Christ and Columbine – A story of redemption

Christ and Columbine – A story of redemption

The story is as old as time. From Cane and Able, to the Sicarii and the Zelots in Ancient Israel. It’s a story that has been told and retold through the lives of such men as John Brown, Michael Collins, and Che Guevara. On April 20th 1999 Eric Harris and Dylan Klebold entered their high school near Littleton, Colorado and started shooting. The incident left fifteen dead including the shooters.

The Columbine shooting was in a very real sense my baptism into the question of violence. As a high-school student at the time it was the first time I ever really entered into the story and the struggle of those who believe the only voice they have left is through the shedding of blood. I was horrified as I’m sure all of you were with the incident, but it nagged at me like no story had before. I needed to understand why. I had a number of friends at school which by outward appearances looked just like Harris and Klebold (trench coats, metal bands, video games), these were people I felt I understood and could relate to. My proximity to their context brought me to a place where for the first time I was able to look through the eyes of the marginalized aggressor. I began to see how the shooters felt they needed to kill. How there was no other power left to them to persuade or communicate. They truly believed they had no other choice. In their mind the system had failed them and the last option was war on the system. It caused me to question where I stood, with the shooters or with the system. It opened up history to me in a whole new way, and I slowly began to recognize that the narratives that guided my perspective were not always right.

·What should a slave’s response to slavery be?

·How should a poor man respond when every option to feed his family is taken away?

·What happens when the most sacred things to you are appropriated to justify something abhorrent?

·How does a scapegoat find redemption?

Empires are often built on subjugation and a myth of redemptive violence, and power is found in being on the “right” side of the story, which often meant the magnetization of the “wrong” side.

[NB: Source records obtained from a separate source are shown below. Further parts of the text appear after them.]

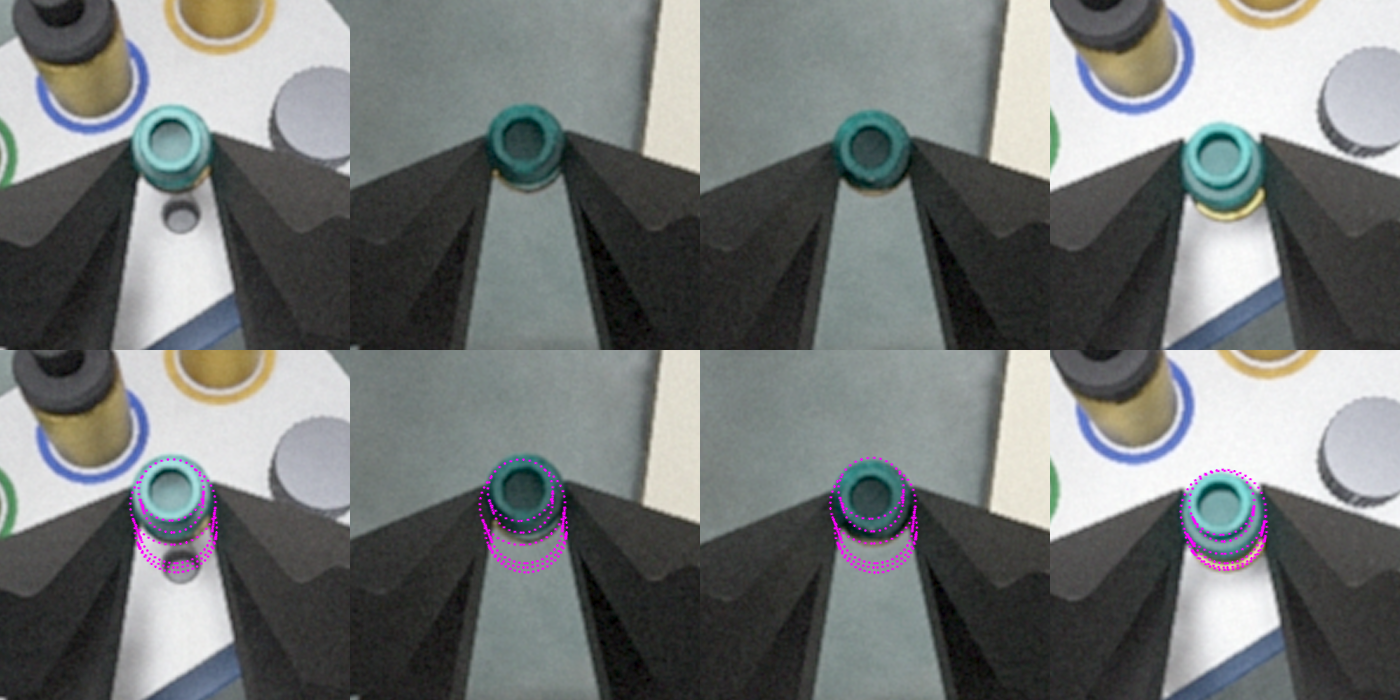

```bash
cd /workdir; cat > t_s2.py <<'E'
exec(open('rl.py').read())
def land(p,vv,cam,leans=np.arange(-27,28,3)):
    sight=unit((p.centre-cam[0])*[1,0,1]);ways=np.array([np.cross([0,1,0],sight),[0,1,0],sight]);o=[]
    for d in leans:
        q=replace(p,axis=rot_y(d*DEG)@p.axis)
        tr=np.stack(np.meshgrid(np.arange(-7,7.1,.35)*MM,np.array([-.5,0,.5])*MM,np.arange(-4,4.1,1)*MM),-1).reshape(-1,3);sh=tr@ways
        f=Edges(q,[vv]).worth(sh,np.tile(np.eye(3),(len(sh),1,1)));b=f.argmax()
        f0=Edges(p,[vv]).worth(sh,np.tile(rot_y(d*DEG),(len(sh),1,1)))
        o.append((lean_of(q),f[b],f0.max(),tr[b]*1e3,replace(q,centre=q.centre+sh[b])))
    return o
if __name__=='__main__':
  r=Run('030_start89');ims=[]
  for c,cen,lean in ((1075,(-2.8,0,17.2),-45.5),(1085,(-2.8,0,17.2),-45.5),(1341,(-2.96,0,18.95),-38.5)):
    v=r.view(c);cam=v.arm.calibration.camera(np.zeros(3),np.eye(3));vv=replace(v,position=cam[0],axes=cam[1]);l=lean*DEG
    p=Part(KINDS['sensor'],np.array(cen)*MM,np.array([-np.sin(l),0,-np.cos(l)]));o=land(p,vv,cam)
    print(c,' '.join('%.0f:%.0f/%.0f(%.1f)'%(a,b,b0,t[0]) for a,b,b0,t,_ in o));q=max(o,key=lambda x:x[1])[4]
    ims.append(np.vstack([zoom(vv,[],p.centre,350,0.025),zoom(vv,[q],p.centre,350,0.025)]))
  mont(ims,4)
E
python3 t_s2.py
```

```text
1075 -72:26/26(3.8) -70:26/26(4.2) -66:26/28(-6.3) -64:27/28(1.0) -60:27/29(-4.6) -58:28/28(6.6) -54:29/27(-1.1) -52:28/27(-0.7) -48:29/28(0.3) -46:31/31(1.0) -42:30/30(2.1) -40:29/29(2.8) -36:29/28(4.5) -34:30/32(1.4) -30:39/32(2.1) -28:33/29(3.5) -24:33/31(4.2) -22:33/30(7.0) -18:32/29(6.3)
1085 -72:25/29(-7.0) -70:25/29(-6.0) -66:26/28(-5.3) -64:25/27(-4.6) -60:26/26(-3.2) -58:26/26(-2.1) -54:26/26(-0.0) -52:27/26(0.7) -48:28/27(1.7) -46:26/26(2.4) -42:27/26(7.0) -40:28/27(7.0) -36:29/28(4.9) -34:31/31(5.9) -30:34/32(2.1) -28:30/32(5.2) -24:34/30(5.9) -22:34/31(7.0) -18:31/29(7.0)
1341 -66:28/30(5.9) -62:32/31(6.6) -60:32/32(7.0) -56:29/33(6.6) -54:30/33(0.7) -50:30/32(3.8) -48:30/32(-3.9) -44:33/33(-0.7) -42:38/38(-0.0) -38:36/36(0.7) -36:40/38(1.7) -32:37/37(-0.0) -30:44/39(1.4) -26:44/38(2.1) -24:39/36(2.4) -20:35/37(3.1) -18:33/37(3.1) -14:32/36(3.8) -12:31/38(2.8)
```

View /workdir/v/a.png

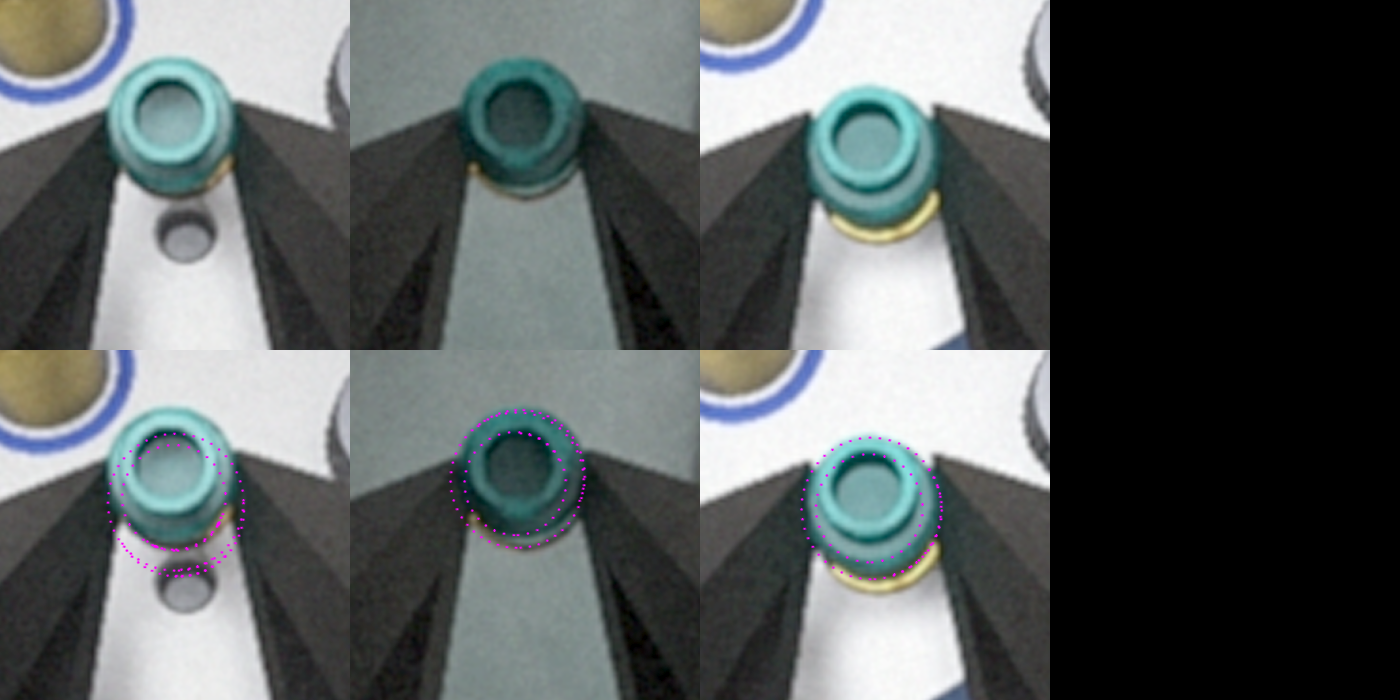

Often the only means of communication left between these two sides is through the medium of the sword. At the time of the Columbine attack I was also rediscovering my faith. Jesus was quickly becoming the center of my life and my perspective. As I read the gospels I knew there had to be another way. One in which the dichotomy was broken, a third way. Columbine also helped me frame the incarnation in a new way. God was in the business of making peace and he had called me to work within a new paradigm, that of a peacemaker. God had a new story to combat the old, and I began to see it all around me. Dr. King told it, and so did Maximilian Kolbe. I heard it through Mother Theresa, and Óscar Romero.


Two years after Columbine the old story repeated itself again, this time on a massive scale. On September 11, 2001 a series of coordinated attacks gave voice to another group of marginalized people. It was nothing new, in their original plan Harris and Klebold had plotted to hijack a plane and crash it into a building in New York City too. However for me it was different. Columbine had helped me find how God’s vision for peace. As the world began to respond in violence I knew of another story with a lot mere power. I knew a third way.